Com 4 volumes e 3.025 páginas, a obra máxima do escritor, História da Literatura Ocidental, está de novo disponível aos leitores, em edição do Senado Federal

 

A obra máxima de Otto Maria Carpeaux, a monumental História da Literatura Ocidental, acaba de ser entregue ao público em 3ª edição, realizada pelas Edições do Senado Federal, agora em quatro alentados volumes totalizando 3.025 páginas.

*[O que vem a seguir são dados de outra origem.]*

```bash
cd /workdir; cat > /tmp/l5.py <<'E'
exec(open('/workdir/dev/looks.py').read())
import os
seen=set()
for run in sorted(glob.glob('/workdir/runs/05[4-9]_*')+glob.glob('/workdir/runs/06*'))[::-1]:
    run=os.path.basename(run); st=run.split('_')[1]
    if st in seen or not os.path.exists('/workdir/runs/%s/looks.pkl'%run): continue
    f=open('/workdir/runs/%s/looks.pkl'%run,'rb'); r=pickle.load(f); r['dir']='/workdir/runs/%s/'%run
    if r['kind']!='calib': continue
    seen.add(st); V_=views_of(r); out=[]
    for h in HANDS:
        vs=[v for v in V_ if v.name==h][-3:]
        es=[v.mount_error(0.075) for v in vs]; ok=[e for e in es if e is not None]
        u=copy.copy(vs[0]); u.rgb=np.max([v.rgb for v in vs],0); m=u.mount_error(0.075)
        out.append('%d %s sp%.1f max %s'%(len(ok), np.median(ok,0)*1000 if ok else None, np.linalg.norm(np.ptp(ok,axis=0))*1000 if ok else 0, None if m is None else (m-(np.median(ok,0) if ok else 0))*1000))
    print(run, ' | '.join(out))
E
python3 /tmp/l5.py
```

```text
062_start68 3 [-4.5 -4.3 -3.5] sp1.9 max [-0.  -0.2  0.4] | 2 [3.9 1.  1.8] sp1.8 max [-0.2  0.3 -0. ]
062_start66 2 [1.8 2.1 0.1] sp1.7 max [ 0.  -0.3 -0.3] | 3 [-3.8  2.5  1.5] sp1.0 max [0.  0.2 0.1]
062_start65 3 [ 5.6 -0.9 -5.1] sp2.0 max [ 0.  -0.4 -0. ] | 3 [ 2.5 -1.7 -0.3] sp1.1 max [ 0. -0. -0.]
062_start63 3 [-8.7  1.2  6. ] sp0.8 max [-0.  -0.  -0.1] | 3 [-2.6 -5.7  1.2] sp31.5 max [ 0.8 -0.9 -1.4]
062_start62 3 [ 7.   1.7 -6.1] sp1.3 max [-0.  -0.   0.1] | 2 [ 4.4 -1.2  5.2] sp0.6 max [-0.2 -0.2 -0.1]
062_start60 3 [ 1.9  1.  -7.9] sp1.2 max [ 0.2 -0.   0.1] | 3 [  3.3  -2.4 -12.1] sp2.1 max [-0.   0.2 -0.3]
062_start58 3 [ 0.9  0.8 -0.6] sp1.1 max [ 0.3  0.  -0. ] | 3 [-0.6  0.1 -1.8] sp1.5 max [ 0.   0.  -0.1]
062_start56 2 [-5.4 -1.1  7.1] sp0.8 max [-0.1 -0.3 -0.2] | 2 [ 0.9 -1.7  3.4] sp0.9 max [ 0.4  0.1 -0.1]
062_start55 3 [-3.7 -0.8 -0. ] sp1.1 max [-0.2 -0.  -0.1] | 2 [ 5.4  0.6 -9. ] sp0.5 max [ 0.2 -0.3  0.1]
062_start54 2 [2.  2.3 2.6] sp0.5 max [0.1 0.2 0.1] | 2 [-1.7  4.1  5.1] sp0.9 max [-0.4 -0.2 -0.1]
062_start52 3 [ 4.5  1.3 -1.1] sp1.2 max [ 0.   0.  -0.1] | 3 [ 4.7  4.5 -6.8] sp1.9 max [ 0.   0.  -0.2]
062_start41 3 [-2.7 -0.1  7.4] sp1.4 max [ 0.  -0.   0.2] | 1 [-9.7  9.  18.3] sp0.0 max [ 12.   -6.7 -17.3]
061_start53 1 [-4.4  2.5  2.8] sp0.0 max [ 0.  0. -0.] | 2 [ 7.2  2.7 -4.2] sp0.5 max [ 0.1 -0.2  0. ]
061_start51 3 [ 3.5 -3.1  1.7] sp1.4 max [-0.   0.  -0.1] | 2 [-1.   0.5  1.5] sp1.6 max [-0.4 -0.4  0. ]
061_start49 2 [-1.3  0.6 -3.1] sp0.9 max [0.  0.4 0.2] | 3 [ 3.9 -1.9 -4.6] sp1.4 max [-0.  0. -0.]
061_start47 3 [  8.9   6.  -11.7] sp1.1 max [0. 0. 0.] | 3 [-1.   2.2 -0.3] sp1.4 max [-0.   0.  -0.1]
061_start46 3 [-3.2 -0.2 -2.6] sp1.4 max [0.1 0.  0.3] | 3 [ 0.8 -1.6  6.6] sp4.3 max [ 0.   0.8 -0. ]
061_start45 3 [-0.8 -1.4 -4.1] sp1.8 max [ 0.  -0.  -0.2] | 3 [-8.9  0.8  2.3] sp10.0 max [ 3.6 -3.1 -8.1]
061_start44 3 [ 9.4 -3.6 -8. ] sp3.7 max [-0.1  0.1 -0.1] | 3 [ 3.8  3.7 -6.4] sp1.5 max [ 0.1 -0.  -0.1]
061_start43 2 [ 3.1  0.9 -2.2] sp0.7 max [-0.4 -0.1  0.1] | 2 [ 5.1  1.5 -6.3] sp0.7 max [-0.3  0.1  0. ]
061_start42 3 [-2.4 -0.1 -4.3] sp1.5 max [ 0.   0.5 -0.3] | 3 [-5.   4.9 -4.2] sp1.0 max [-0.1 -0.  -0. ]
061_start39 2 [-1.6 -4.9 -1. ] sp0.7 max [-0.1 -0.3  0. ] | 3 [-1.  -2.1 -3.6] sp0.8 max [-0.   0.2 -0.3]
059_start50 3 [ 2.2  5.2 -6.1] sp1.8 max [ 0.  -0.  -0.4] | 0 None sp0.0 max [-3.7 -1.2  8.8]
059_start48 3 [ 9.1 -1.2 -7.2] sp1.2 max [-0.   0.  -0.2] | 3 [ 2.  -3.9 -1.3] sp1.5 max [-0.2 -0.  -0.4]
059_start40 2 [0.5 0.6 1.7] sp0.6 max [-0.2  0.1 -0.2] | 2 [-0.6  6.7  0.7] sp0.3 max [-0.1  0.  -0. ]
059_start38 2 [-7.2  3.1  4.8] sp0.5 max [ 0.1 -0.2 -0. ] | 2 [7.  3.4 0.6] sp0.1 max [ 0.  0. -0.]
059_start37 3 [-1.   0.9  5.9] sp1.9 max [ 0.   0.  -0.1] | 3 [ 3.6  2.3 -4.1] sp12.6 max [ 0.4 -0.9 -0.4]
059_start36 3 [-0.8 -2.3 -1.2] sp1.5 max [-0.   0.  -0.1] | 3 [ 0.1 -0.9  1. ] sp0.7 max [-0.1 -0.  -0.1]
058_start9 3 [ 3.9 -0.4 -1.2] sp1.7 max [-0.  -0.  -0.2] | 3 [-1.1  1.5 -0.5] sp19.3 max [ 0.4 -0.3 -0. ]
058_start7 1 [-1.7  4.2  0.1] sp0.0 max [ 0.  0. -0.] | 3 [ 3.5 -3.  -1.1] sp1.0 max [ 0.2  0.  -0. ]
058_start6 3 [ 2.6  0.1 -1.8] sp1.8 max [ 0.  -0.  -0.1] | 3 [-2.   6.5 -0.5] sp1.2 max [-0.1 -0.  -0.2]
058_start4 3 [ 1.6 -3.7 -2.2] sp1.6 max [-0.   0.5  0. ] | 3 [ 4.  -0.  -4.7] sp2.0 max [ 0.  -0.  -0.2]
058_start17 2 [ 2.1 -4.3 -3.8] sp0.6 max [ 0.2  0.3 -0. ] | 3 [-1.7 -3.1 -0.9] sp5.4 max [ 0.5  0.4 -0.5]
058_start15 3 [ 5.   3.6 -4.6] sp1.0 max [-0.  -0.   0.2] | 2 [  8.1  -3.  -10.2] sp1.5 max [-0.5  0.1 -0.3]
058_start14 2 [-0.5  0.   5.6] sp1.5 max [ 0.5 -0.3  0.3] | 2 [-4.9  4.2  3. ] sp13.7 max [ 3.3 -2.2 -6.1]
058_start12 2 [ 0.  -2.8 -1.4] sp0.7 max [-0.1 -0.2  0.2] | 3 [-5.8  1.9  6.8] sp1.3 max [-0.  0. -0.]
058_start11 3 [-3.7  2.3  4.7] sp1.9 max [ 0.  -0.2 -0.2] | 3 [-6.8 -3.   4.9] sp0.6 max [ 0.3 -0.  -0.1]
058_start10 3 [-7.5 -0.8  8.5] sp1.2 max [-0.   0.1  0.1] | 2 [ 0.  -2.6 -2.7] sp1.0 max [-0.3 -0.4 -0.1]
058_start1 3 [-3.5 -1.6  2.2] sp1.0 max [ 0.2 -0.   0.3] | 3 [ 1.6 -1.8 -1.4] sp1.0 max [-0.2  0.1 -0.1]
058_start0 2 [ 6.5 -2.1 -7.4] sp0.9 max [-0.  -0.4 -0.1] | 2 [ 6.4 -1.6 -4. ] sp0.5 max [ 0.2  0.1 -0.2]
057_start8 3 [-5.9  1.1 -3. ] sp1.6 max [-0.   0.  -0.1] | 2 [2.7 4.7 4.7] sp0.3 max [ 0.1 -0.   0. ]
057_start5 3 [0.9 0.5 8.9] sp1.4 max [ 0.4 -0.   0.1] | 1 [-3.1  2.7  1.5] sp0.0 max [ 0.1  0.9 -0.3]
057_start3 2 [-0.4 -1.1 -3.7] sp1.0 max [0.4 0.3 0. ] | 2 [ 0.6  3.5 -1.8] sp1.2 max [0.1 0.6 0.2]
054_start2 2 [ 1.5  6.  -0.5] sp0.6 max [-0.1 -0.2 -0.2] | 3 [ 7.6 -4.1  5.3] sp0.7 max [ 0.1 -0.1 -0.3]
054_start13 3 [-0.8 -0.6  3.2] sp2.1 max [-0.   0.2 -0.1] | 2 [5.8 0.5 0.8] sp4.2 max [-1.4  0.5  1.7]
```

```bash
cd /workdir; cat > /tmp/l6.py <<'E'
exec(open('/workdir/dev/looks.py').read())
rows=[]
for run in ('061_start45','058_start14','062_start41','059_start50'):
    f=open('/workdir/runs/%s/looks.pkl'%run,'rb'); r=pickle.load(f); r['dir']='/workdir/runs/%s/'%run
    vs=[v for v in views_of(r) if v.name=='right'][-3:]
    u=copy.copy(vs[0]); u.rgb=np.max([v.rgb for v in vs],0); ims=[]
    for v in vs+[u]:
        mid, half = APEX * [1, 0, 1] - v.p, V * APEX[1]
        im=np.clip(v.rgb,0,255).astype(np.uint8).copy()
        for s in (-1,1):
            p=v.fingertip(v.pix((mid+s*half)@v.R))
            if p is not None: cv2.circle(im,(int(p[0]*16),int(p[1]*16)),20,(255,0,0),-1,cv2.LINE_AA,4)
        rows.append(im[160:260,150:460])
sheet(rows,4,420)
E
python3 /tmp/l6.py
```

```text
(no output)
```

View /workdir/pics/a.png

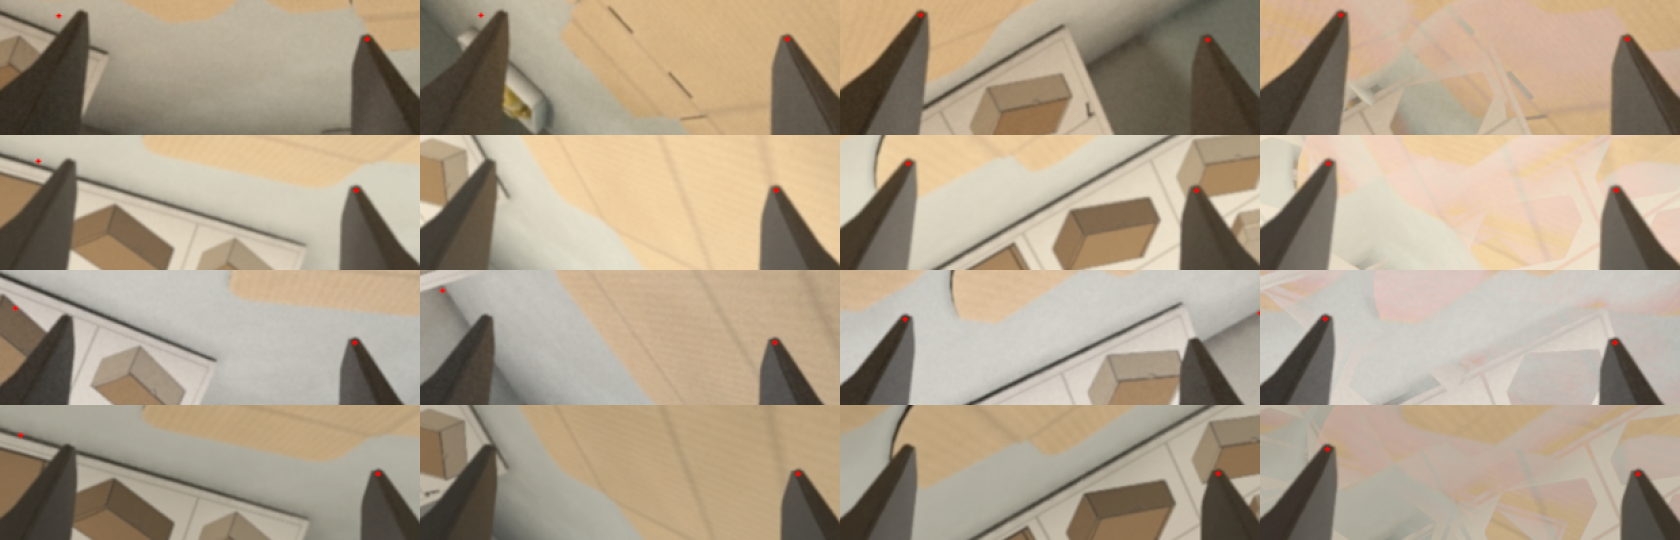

Embora seja este o 107º título do catálogo daquela editora, em geral centrado na historiografia brasílica - exceção feita apenas das crônicas que Machado de Assis escreveu precisamente sobre o antigo Senado - esta edição, de caráter eminentemente literário, se deveu a um encontro de circunstâncias que, ao mesmo tempo, pode resultar em maior amplitude para os horizontes culturais da coleção.

Os livros de Carpeaux, cujas reedições se impunham desde muito por se tratarem de um dos mais elevados conjuntos de análises literárias das letras brasileiras - e, talvez por isso encarados com descaso pelos órgãos oficiais de divulgação -- começaram a ser resgatados a partir de 1999, quando a Topbooks, com a UniverCidade, lançou o primeiro volume dos Ensaios Reunidos, que abrangia os livros publicados em vida do autor, no período de 1942 a 1978. Seguiu-se-lhe em 2005, o segundo volume de ensaios, que recolhia artigos jornalísticos, prefácios e introduções, produzidos entre os anos 1946 e 1971. A Topbooks informava, em seu primeiro tomo, seu projeto de publicar mais 4 coleções de artigos (Ensaios Reunidos III, Obras Históricas Breves, Escritos Políticos Brasileiros, Escritos Políticos Estrangeiros), que precederiam a esperada reedição daquela que, na unanimidade do censo crítico nacional, representa não só o auge da produção carpociana, mas igualmente a obra-prima da historiografia crítica-literária de qualquer língua viva: a História da Literatura Ocidental. Eis que agora, coadjuvando esse empreendimento editorial de grande alcance, e antecipando-se àquela publicação, as Edições do Senado Federal trazem ao público essa obra desde muito esgotada e que tanto vinha servindo aos nossos resenhistas como passaporte para o brilho de suas citações.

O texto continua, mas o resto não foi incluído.